The Arena

As we step out of the Honduran heat and into the blue-tinted shade of a tarp-covered classroom, a wave of fear and anxiety wash over us. It is palpable. It is also understandable.

Our sixteen weeks of talking, planning, organizing, theorizing, assuming and discussing have come to an end. We are here to meet our clients. And, the conditions are cacophonous. Kids are laughing. Dogs are barking. Babies are crying. And, soccer balls are ricocheting all around us. Our personal space is being encroached upon. Multiple people are seeking our attention simultaneously. We are out of our context. We are out of culture.  We are out of our comfort zones. But, we have a job to do.

We are here to deliver the services our clients pay for with their time and hard earned lempiras.

It is in Honduras that my students become the experts and I become the observer.

It is in Honduras that they feel the true weight, pressure and responsibility of their work.

Whether they are teaching a class, interviewing a client, executing a loan or orchestrating a meeting, at one time or another, each student will be asked to step forward and act upon her semester’s worth of work. She is called to the center of the Arena. And, her work will be judged, weighed and considered in the unforgiving and remorseless light of reality.

It is a moment of extreme vulnerability. Her work is a reflection of a semester’s worth of choices.

  • How often did she seek feedback from her peers and experts in the field?
  • How often did she dig deep for a more nuanced understanding?
  • How many times did she hit the snooze button?
  • How often did she put in overtime?

The Arena pulls this string of former and seemingly innocuous choices forward for judgment.

  • Did she stretch herself too thin?
  • Did she over-promise?
  • Did she put her work on the back burner?

We get answers to all these questions.

There is no hiding the truth.

This is the Arena.

It is not a multiple choice exam where she has a 1 in 4 chance of selecting the right answer at random.
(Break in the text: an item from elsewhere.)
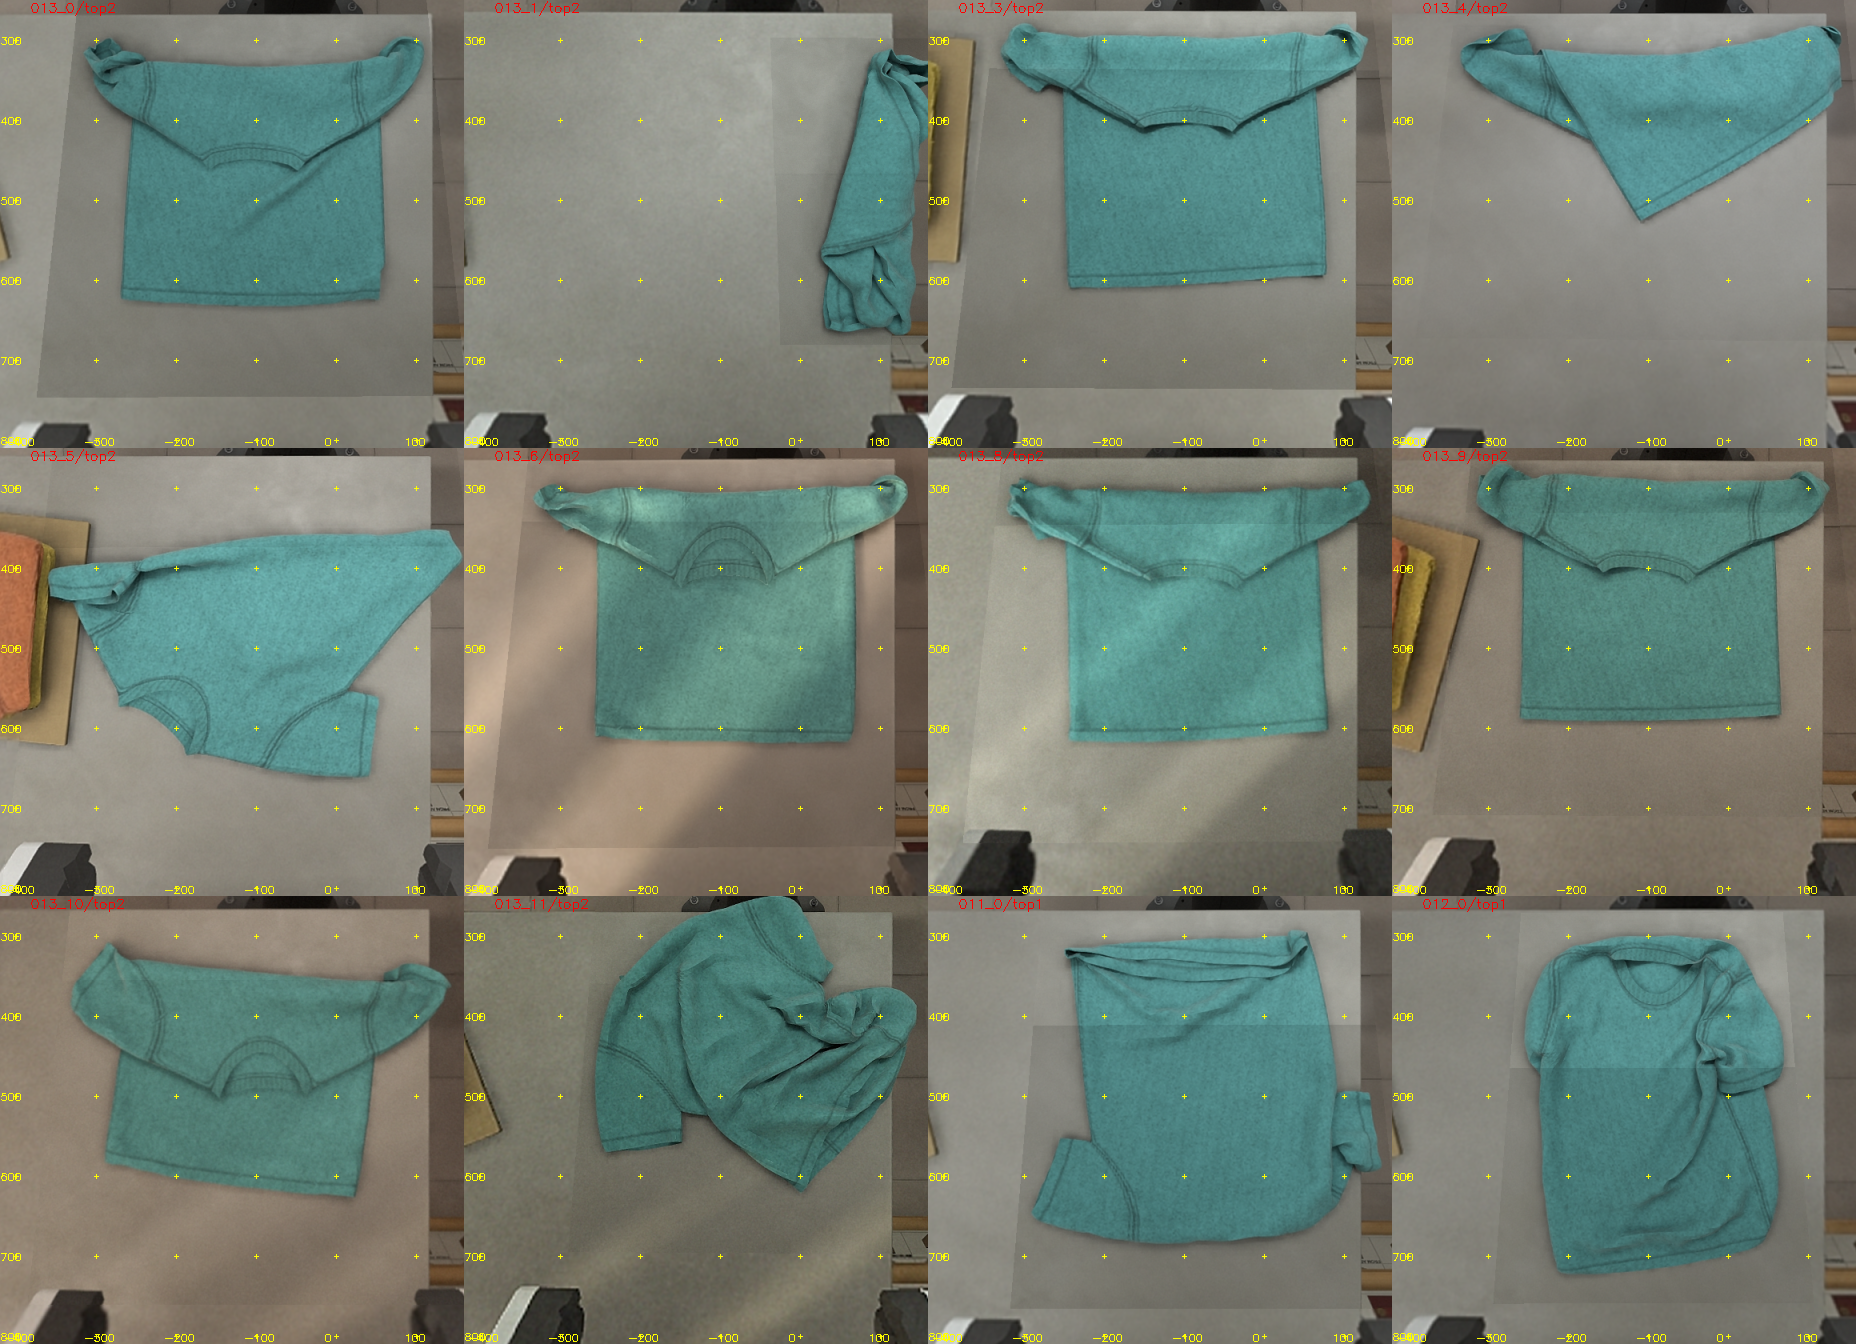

It is not a research paper that she can fill up with an all-nighter’s worth of persuasive bullshit. And, it is not a presentation where she can charm us with her humor, oratory charisma, and snazzy graphics.

The Arena is not her friend. It is not party to any I-will-take-it-easy-on-you-if-you-take-it-easy-on-me-during-peer-review-pacts. It will not coddle her, comfort her or tell her that it’s okay. It is indifferent to the set-backs she has endured, the distance she has traveled, or the hurdles she has had to clear to get here. It does not care. And, it does not play fair.

It will upend her time table, disrupt her flow and interrupt her checklist. It will abscond with promised resources, generate obstacles and manufacture unfavorable conditions with a blank-stare.

It is nothing personal.

It does not know who she is, what she is about, or where she comes from. It has no interest in knowing.

It is the Arena.

It pulverizes her work into a powder, pulls out a scale and weighs its relevance. And, it delivers its judgment without delay or discretion.

How could it not? She is standing in the center of the Arena.

I am looking at her. Our clients are looking at her. The rest of the Tribe is looking at her.

The love, thought, and passion she put into her work become obvious. So do the all the flaws, lack of preparation and mediocrity. And, if things start to unravel, then the rest of us will have to step in and rescue her work. Yeah, we’ll be polite about it. But, it does not change the fact that she has let us down, wasted our clients’ time, and sullied our reputation. We all pay the price.

She’d rather be given an “F” than witness these consequences. But, the Arena does not give out letter grades. It’s either thumbs up or thumbs down. Anyway, we are not here for the letter grade. We are here to do the work.

There are no study guides, tutoring services or practice problems to prepare her for this moment of judgment. Forget the flashcards. There is nothing to memorize for a “mind dump.” The only thing she can (and may) regurgitate are her baleadas.

The Arena will have her crying, cursing and calling out for her momma (it does this to us all). She has one job in the midst of this madness. Fight back the tears, dilute the verbal venom building on her vocal cords, and take the lead and deliver.

And, if she’s triumphant, there’s no gold star.

The Arena will be unmoved. It will just point her in the direction of the bigger Arena down the road.

In Rewilding, there is no final exam. There is the Arena.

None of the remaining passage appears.